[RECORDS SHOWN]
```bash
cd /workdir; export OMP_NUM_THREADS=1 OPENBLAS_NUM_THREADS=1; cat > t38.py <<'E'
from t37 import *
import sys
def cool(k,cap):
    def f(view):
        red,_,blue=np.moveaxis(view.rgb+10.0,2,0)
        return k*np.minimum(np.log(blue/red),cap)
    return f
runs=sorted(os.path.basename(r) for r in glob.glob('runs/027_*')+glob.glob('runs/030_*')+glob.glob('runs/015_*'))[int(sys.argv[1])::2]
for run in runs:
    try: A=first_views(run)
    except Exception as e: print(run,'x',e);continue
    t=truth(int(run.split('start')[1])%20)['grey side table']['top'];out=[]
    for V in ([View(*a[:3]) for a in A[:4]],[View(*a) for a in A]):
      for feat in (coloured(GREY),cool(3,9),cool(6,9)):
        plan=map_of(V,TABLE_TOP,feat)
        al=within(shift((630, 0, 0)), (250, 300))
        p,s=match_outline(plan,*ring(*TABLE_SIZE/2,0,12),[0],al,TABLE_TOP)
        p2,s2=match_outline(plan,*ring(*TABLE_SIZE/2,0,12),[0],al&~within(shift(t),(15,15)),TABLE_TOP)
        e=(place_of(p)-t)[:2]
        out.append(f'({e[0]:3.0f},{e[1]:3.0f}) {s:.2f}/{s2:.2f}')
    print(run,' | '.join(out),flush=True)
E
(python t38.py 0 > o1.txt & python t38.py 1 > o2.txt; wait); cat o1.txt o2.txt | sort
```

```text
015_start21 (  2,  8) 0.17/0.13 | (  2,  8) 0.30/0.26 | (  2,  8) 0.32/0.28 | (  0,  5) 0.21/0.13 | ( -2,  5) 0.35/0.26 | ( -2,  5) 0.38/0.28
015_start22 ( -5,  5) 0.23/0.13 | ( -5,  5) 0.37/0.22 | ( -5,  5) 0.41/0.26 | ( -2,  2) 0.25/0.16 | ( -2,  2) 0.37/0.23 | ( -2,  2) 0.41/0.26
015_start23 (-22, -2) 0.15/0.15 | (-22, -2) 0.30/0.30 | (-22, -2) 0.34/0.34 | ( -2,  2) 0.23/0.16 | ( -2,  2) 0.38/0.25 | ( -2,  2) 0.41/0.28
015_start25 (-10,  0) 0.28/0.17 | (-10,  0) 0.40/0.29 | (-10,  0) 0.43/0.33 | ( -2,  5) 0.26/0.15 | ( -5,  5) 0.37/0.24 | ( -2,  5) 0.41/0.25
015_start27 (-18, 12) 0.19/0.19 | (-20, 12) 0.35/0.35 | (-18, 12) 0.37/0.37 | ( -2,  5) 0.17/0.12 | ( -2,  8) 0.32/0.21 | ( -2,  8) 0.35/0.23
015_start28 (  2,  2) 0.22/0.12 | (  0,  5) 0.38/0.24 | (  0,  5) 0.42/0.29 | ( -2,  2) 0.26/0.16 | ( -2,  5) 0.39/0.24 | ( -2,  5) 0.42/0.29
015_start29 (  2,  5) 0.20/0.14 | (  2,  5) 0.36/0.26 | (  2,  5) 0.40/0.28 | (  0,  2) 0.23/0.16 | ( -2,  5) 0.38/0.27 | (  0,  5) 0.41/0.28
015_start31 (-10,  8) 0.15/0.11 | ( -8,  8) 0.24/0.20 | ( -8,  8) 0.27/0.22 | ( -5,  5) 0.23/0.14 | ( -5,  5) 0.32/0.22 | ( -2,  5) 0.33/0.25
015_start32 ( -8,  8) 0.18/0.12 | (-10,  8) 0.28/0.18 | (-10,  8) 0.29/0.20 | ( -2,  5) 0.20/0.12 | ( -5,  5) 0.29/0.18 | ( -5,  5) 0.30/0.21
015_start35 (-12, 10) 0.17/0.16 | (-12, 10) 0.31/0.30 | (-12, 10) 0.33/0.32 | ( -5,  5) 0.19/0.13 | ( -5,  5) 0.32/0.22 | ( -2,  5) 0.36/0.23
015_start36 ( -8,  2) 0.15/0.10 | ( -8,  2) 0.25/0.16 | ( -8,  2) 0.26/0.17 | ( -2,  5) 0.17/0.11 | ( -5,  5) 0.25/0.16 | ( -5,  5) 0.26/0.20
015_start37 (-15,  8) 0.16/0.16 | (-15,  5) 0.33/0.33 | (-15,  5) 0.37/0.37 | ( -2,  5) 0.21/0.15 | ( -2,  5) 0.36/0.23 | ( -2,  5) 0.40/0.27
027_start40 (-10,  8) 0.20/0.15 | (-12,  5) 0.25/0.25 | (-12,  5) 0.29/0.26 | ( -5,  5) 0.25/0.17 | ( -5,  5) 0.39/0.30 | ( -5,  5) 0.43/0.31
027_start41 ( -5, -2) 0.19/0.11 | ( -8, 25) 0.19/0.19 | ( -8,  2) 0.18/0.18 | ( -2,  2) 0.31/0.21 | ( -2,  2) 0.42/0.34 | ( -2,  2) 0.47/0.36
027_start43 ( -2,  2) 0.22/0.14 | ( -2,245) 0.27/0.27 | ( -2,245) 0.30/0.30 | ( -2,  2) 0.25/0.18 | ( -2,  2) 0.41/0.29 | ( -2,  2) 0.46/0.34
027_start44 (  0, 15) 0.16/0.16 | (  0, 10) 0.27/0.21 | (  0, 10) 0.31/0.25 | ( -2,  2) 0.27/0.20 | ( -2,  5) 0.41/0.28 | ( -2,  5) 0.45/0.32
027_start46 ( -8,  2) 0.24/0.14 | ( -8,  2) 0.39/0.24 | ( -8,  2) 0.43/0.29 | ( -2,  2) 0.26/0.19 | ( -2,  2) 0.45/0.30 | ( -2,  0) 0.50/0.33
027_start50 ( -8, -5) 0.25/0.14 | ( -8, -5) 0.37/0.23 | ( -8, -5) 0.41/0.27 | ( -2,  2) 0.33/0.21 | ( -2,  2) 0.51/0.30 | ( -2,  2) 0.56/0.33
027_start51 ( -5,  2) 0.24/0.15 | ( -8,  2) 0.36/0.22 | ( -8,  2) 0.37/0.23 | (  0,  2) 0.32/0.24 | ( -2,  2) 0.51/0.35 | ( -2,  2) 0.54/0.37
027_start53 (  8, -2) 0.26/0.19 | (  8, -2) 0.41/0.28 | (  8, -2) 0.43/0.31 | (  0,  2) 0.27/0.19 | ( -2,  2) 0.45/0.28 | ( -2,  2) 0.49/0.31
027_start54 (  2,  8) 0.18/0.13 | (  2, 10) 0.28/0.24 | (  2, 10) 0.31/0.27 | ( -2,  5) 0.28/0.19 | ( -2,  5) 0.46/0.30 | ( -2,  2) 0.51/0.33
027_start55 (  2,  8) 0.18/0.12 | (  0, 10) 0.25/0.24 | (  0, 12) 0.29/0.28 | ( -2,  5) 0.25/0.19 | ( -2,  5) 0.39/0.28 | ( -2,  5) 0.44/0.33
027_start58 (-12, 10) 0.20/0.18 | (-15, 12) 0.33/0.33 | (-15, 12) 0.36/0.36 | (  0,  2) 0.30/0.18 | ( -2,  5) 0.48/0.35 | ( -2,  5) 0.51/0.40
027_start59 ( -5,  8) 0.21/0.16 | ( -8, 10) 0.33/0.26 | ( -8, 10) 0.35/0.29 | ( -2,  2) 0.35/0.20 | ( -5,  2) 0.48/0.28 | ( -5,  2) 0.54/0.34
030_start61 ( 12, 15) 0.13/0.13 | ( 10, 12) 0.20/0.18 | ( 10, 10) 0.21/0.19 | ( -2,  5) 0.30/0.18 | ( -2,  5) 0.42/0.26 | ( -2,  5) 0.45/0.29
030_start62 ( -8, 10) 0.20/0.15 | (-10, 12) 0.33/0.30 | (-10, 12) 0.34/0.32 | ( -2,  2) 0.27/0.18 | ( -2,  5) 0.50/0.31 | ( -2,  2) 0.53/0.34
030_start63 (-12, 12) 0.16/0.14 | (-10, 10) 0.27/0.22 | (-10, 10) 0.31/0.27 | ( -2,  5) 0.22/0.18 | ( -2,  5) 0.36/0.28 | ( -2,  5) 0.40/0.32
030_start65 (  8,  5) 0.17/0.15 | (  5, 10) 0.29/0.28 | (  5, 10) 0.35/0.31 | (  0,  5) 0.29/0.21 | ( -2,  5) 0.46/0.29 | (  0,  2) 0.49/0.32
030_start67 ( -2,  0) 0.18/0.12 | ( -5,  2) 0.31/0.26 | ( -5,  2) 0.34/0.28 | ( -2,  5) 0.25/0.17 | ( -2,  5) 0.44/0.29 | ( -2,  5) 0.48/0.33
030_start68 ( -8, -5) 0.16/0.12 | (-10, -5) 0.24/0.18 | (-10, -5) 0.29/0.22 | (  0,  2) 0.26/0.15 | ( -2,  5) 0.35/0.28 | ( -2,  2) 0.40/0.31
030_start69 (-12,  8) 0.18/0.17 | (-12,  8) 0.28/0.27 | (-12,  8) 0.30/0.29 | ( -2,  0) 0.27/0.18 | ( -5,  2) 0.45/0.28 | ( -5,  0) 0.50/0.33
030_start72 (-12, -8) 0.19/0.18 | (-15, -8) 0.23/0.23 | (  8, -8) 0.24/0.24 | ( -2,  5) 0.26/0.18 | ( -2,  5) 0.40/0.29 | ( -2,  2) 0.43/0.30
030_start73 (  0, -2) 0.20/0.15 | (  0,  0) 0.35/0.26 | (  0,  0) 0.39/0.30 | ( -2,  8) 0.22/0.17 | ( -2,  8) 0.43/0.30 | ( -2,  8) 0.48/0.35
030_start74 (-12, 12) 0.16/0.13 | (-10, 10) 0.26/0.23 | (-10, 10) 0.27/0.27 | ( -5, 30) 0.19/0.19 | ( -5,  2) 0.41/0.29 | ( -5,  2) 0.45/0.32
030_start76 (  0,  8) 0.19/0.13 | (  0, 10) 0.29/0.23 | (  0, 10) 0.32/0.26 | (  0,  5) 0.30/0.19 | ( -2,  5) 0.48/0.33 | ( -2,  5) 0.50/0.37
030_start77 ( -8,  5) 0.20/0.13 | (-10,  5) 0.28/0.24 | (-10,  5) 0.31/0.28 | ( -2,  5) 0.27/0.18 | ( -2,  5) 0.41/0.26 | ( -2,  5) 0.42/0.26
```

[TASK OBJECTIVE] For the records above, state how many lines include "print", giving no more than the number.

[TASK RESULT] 2